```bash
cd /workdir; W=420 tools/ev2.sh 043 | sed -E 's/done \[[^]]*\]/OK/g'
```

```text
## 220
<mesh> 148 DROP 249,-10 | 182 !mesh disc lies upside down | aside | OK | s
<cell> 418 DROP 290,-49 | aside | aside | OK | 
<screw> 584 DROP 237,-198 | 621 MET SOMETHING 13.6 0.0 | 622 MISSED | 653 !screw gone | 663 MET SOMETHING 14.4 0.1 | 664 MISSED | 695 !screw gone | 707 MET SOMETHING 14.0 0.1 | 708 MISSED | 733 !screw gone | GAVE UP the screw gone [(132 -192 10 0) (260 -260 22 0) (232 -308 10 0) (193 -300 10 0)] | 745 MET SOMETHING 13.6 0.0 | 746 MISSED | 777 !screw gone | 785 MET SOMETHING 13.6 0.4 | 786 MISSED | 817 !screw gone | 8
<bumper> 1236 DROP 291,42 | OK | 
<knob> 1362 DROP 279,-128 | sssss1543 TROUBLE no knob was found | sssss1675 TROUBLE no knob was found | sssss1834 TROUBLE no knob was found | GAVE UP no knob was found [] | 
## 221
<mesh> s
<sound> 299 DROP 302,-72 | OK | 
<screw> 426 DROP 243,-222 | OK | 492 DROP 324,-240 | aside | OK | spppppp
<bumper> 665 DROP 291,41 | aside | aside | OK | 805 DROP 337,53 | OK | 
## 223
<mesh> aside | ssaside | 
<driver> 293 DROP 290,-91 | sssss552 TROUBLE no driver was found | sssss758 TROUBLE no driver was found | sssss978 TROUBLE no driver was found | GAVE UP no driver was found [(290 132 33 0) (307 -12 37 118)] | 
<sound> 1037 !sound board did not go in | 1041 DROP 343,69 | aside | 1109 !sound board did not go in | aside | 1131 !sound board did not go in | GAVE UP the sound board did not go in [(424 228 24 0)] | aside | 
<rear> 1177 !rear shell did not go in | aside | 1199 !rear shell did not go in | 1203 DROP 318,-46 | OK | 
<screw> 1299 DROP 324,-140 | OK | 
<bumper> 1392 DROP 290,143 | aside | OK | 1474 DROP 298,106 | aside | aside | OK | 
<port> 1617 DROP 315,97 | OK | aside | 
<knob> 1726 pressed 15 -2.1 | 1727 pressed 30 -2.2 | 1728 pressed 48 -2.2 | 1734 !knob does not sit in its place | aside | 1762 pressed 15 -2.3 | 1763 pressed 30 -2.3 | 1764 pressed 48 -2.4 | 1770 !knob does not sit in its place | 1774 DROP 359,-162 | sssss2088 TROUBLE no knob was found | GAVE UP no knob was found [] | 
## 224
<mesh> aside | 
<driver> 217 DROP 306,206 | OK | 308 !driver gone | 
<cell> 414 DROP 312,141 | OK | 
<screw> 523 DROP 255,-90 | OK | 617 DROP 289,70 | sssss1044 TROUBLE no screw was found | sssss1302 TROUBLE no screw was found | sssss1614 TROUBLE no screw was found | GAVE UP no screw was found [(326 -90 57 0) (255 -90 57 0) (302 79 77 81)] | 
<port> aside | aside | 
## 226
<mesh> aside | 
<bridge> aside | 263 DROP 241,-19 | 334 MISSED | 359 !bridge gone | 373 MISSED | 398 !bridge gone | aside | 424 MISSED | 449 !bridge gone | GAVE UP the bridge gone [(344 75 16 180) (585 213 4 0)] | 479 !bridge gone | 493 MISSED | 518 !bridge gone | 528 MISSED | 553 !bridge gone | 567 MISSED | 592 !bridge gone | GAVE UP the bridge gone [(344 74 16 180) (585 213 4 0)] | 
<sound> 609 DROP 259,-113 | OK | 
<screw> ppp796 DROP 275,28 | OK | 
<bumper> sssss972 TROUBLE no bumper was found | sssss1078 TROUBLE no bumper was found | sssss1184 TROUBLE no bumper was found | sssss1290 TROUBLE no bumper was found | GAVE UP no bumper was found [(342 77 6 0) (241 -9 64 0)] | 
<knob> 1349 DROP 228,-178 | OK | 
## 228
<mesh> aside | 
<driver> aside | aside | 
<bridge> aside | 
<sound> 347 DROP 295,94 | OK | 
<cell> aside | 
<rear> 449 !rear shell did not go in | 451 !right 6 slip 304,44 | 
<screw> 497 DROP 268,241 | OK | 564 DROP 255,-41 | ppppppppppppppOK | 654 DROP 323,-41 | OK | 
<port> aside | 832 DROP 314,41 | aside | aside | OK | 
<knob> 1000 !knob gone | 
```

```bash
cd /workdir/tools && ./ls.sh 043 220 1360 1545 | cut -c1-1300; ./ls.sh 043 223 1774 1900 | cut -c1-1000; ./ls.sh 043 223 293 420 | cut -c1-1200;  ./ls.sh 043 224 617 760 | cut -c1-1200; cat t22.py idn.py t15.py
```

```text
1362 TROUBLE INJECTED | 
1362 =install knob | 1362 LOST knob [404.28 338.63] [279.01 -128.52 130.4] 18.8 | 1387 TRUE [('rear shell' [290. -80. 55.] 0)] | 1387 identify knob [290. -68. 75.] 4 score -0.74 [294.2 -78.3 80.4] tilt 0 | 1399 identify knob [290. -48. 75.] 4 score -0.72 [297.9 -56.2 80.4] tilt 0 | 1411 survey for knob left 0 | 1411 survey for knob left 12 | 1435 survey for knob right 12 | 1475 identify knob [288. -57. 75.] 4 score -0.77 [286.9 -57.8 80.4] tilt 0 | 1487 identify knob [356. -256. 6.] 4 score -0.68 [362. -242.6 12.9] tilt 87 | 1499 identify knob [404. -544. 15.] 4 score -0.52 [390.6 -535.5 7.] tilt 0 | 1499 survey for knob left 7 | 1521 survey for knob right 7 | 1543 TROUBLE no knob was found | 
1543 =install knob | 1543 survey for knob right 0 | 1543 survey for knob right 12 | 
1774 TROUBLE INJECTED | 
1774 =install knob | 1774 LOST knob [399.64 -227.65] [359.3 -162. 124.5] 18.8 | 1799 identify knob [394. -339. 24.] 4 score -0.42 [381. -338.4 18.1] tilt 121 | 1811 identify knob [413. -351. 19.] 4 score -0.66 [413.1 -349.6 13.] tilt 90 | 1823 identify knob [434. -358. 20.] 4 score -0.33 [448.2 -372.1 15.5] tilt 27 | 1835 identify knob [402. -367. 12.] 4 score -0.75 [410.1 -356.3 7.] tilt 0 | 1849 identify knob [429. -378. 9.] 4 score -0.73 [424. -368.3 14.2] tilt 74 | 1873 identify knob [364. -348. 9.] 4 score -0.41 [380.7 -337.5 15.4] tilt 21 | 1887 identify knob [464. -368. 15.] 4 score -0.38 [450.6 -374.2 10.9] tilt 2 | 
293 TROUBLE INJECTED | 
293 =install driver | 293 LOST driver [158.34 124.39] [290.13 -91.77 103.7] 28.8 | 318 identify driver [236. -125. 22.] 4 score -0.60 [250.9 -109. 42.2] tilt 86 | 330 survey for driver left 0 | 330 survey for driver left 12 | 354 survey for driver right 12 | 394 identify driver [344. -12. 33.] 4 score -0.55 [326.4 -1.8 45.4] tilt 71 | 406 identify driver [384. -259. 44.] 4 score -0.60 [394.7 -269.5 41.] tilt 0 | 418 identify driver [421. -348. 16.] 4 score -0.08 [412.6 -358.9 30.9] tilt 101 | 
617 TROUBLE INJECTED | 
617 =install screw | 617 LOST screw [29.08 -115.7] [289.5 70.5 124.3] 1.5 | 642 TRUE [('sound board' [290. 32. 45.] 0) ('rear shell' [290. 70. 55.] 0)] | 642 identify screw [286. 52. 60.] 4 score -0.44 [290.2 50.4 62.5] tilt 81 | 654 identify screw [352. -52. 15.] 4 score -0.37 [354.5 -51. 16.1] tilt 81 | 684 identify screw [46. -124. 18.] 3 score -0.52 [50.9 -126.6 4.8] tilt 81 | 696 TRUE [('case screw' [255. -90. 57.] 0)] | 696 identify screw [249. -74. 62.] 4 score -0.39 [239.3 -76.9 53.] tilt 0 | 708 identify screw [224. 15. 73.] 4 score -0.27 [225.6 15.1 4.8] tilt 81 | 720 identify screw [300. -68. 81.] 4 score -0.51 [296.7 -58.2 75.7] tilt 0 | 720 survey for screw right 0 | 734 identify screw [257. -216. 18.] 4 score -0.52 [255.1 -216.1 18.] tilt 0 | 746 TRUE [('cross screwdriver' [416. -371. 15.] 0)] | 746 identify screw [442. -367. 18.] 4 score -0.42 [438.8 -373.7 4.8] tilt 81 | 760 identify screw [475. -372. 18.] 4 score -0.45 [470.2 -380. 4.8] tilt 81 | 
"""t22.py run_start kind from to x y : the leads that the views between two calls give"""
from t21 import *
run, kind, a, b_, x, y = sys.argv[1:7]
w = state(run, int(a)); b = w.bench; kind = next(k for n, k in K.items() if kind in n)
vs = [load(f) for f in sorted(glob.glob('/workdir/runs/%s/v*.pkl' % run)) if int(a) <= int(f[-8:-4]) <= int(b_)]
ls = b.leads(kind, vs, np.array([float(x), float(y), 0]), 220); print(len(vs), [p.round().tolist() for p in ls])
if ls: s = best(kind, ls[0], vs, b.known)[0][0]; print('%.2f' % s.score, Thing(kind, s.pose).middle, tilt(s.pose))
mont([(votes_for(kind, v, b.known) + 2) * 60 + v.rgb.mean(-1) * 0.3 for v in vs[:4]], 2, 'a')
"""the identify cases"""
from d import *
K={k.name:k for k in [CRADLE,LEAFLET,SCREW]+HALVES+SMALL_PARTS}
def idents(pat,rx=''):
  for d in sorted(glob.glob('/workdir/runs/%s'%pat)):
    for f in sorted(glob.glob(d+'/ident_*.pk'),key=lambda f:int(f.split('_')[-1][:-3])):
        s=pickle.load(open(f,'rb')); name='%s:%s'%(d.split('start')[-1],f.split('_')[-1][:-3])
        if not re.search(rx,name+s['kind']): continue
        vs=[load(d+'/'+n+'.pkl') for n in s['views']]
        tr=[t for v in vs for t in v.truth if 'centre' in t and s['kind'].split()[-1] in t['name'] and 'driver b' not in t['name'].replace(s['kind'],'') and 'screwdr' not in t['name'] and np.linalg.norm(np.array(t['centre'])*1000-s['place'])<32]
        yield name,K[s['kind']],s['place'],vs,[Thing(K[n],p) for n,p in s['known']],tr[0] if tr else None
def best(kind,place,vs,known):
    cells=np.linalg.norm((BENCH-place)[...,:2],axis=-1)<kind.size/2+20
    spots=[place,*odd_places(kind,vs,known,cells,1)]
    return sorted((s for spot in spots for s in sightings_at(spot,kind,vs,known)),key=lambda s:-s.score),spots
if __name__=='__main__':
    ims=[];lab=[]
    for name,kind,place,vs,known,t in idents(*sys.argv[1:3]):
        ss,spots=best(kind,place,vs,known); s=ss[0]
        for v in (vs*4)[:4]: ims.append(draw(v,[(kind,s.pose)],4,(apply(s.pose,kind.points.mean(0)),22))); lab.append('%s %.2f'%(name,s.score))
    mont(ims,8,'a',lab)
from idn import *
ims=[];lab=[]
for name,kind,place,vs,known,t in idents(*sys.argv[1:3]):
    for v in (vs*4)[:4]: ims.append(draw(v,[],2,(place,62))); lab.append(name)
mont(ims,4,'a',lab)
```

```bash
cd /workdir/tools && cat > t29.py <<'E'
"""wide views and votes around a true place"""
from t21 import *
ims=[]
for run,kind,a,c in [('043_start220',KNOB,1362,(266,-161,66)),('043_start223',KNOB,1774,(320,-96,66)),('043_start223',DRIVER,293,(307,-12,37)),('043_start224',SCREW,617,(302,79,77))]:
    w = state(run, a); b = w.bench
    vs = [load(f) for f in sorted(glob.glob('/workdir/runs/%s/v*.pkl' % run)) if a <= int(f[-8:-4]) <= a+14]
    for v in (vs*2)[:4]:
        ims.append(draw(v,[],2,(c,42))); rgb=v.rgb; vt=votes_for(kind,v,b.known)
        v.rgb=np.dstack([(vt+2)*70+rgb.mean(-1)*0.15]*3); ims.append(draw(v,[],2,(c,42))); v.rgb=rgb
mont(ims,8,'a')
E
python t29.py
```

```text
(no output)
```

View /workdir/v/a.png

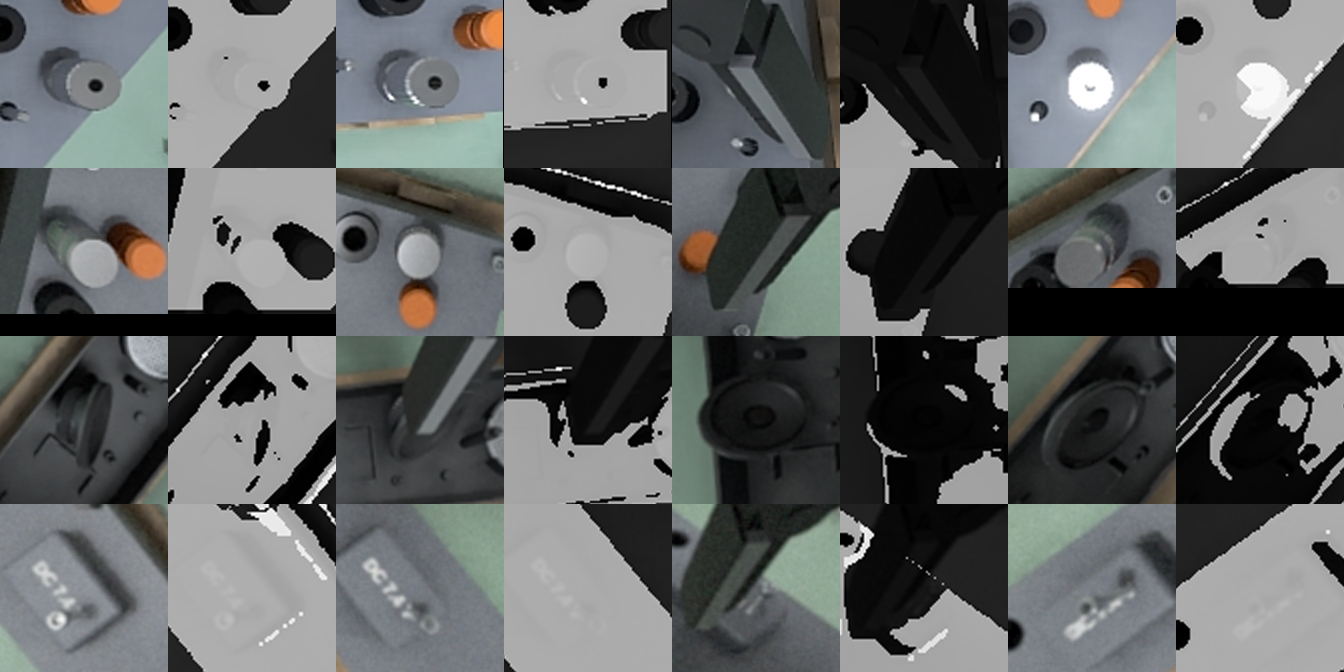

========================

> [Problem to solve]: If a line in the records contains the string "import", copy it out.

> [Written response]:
from t21 import *
from d import *
from idn import *
from t21 import *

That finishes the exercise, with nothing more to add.